Usually causes a medium spike

5

Avg. Food Score on Ultrahuman App

62%

Ultrahuman Users got an UNSTABLE response

How to consume Watermelon Juice without glucose spikes

Pair with Protein or Healthy Fats

Consume watermelon juice alongside foods rich in protein or healthy fats, such as a handful of almonds or a serving of Greek yogurt.

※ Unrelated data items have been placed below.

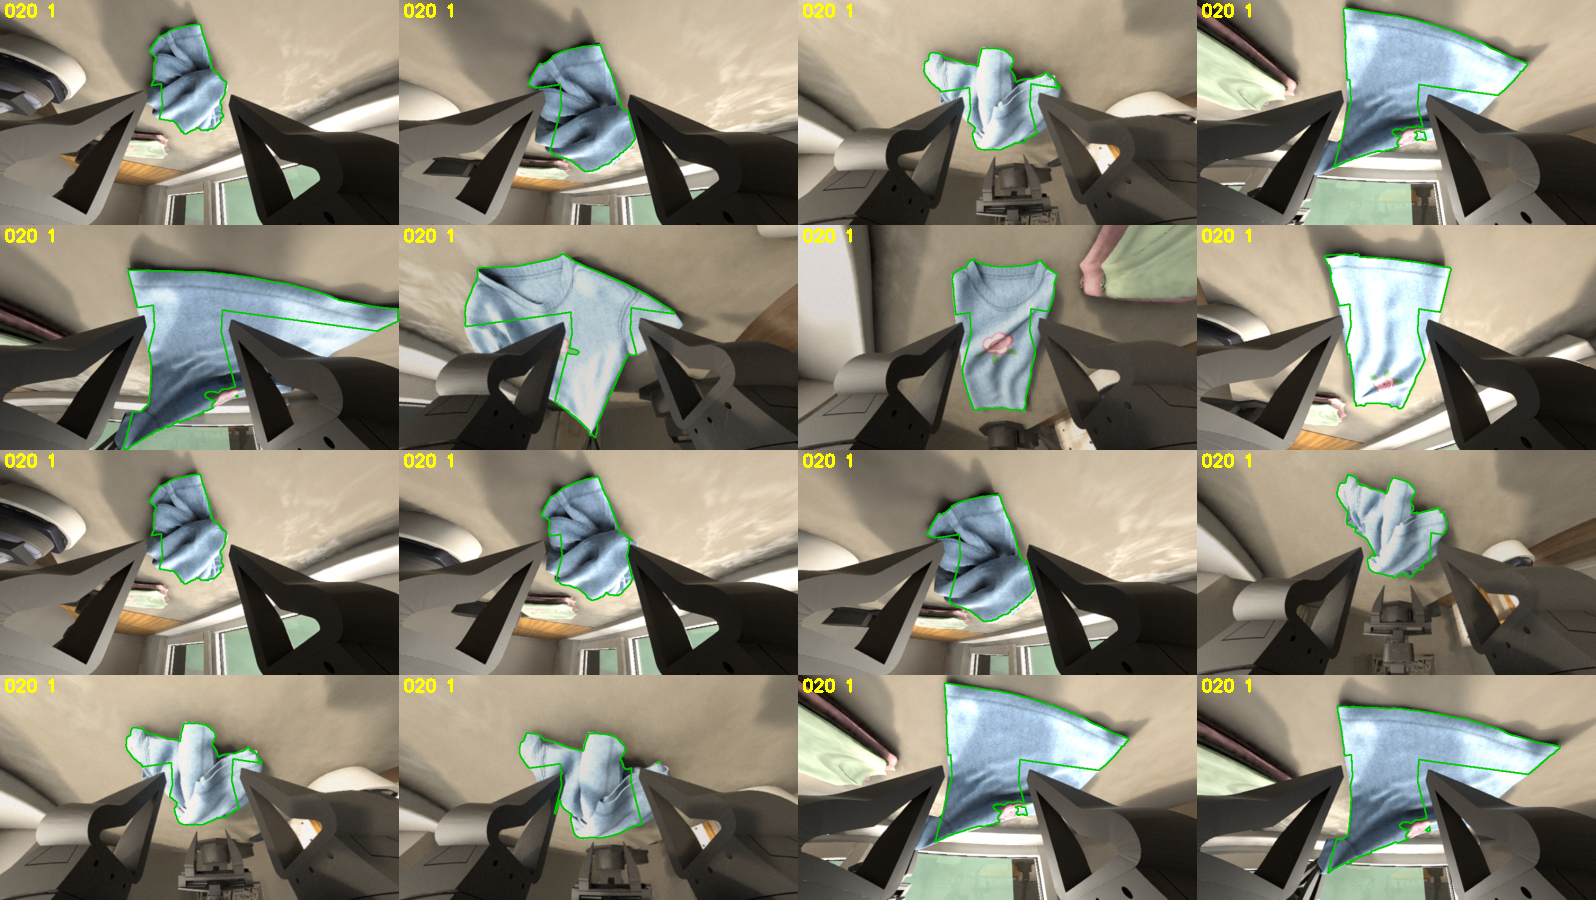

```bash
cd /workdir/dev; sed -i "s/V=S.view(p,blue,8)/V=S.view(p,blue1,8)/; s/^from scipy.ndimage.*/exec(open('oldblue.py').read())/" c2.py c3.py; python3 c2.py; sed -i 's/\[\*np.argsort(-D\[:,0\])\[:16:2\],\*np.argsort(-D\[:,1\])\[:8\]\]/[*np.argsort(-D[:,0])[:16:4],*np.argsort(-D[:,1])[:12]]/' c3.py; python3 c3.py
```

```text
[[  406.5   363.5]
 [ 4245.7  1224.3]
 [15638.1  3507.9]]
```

This can help slow down the absorption of sugar into the bloodstream.

Add Fiber

Incorporate fiber-rich foods like chia seeds, flaxseeds, or oats into your meal to help moderate blood sugar levels.

Limit Portion Size

Reduce the amount of watermelon juice you consume in one sitting to minimize the impact on your blood sugar.

Drink with Meals

Have your watermelon juice with a balanced meal that includes protein, fiber, and healthy fats to reduce the overall spike.

Dilute the Juice

Mix the watermelon juice with water to decrease the concentration of sugar per serving.

Include Leafy Greens

Pair your juice with a small salad containing leafy greens such as spinach or kale, which can help balance your meal.

Opt for Whole Fruits

Whenever possible, choose whole fruits with similar flavors, such as strawberries or oranges, that provide more fiber and are less likely to cause a significant spike.

Stay Active

Engage in light physical activity after consuming watermelon juice, like a short walk, to help your body process sugar more efficiently.

Monitor Intake Timing

Try consuming the juice earlier in the day when your body is more insulin-sensitive, rather than late at night.

Stay Hydrated

Drink plenty of water throughout the day to help your body manage blood sugar levels more effectively.